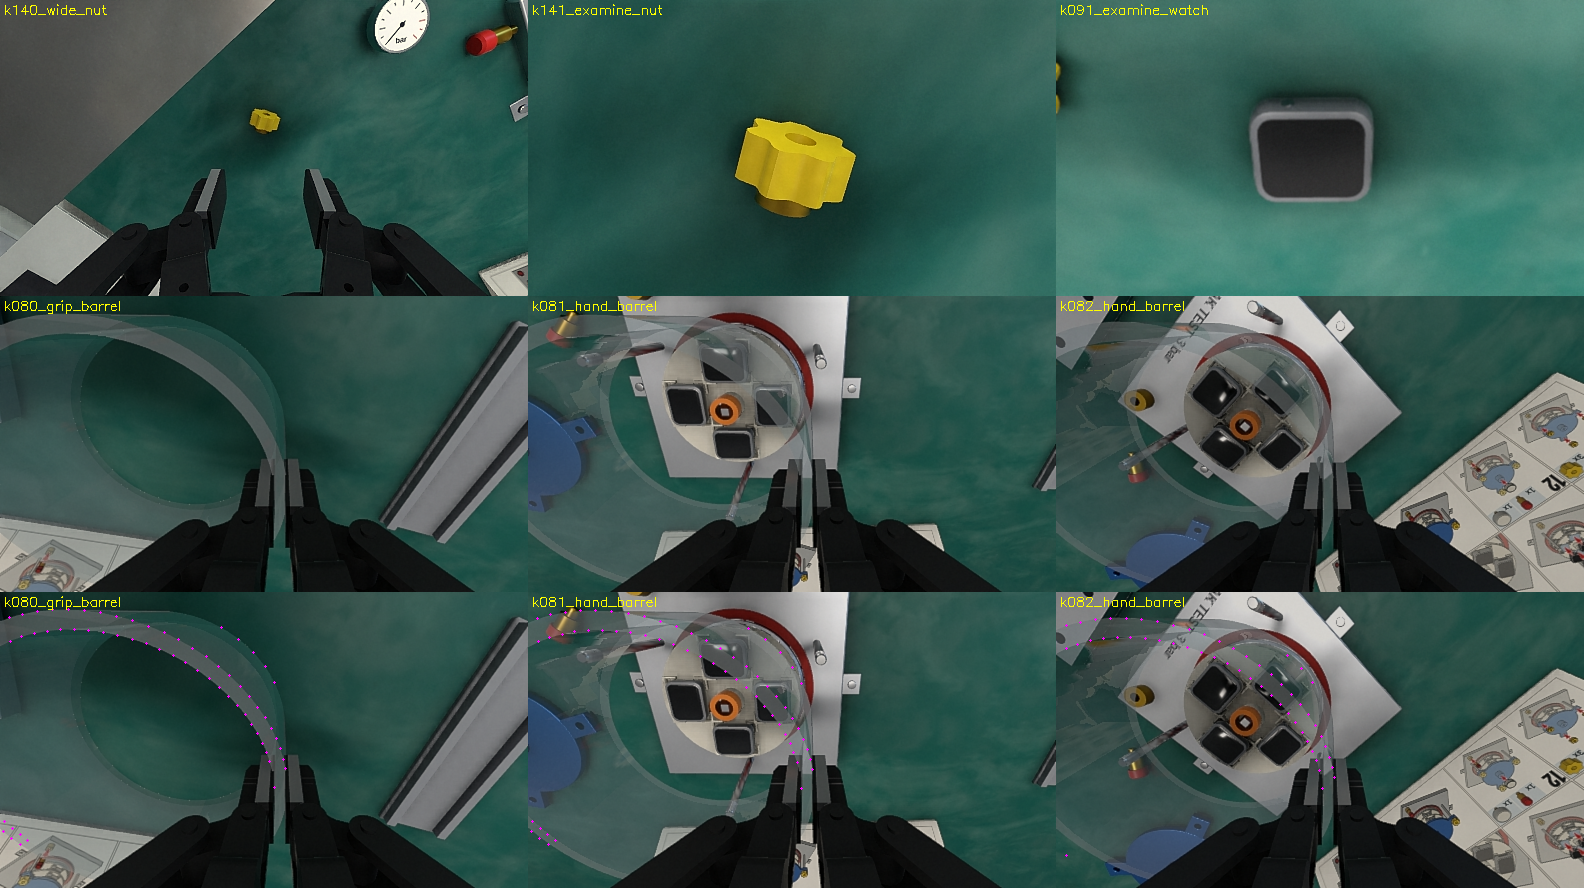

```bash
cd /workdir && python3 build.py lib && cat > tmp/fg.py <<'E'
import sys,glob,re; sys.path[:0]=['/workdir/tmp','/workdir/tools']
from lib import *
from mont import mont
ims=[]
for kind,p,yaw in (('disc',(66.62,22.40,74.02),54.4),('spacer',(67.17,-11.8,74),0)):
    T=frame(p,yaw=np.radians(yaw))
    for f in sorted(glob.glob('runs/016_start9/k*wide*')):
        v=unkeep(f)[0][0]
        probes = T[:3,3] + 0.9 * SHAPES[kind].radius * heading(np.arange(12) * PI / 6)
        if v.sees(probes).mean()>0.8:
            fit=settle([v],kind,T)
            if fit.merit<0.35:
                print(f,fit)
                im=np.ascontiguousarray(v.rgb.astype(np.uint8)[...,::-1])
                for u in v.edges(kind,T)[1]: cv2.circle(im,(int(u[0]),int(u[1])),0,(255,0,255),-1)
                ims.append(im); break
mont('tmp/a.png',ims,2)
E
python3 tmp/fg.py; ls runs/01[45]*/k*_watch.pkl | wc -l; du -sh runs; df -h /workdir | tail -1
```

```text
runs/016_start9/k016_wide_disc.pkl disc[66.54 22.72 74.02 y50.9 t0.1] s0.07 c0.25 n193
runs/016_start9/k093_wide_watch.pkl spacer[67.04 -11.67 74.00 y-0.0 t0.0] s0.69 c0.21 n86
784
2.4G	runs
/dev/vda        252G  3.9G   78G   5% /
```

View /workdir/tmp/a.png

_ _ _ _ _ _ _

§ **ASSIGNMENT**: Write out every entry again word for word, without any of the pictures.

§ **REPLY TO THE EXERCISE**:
```bash
cd /workdir && python3 build.py lib && cat > tmp/fg.py <<'E'
import sys,glob,re; sys.path[:0]=['/workdir/tmp','/workdir/tools']
from lib import *
from mont import mont
ims=[]
for kind,p,yaw in (('disc',(66.62,22.40,74.02),54.4),('spacer',(67.17,-11.8,74),0)):
    T=frame(p,yaw=np.radians(yaw))
    for f in sorted(glob.glob('runs/016_start9/k*wide*')):
        v=unkeep(f)[0][0]
        probes = T[:3,3] + 0.9 * SHAPES[kind].radius * heading(np.arange(12) * PI / 6)
        if v.sees(probes).mean()>0.8:
            fit=settle([v],kind,T)
            if fit.merit<0.35:
                print(f,fit)
                im=np.ascontiguousarray(v.rgb.astype(np.uint8)[...,::-1])
                for u in v.edges(kind,T)[1]: cv2.circle(im,(int(u[0]),int(u[1])),0,(255,0,255),-1)
                ims.append(im); break
mont('tmp/a.png',ims,2)
E
python3 tmp/fg.py; ls runs/01[45]*/k*_watch.pkl | wc -l; du -sh runs; df -h /workdir | tail -1
```

```text
runs/016_start9/k016_wide_disc.pkl disc[66.54 22.72 74.02 y50.9 t0.1] s0.07 c0.25 n193
runs/016_start9/k093_wide_watch.pkl spacer[67.04 -11.67 74.00 y-0.0 t0.0] s0.69 c0.21 n86
784
2.4G	runs
/dev/vda        252G  3.9G   78G   5% /
```

View /workdir/tmp/a.png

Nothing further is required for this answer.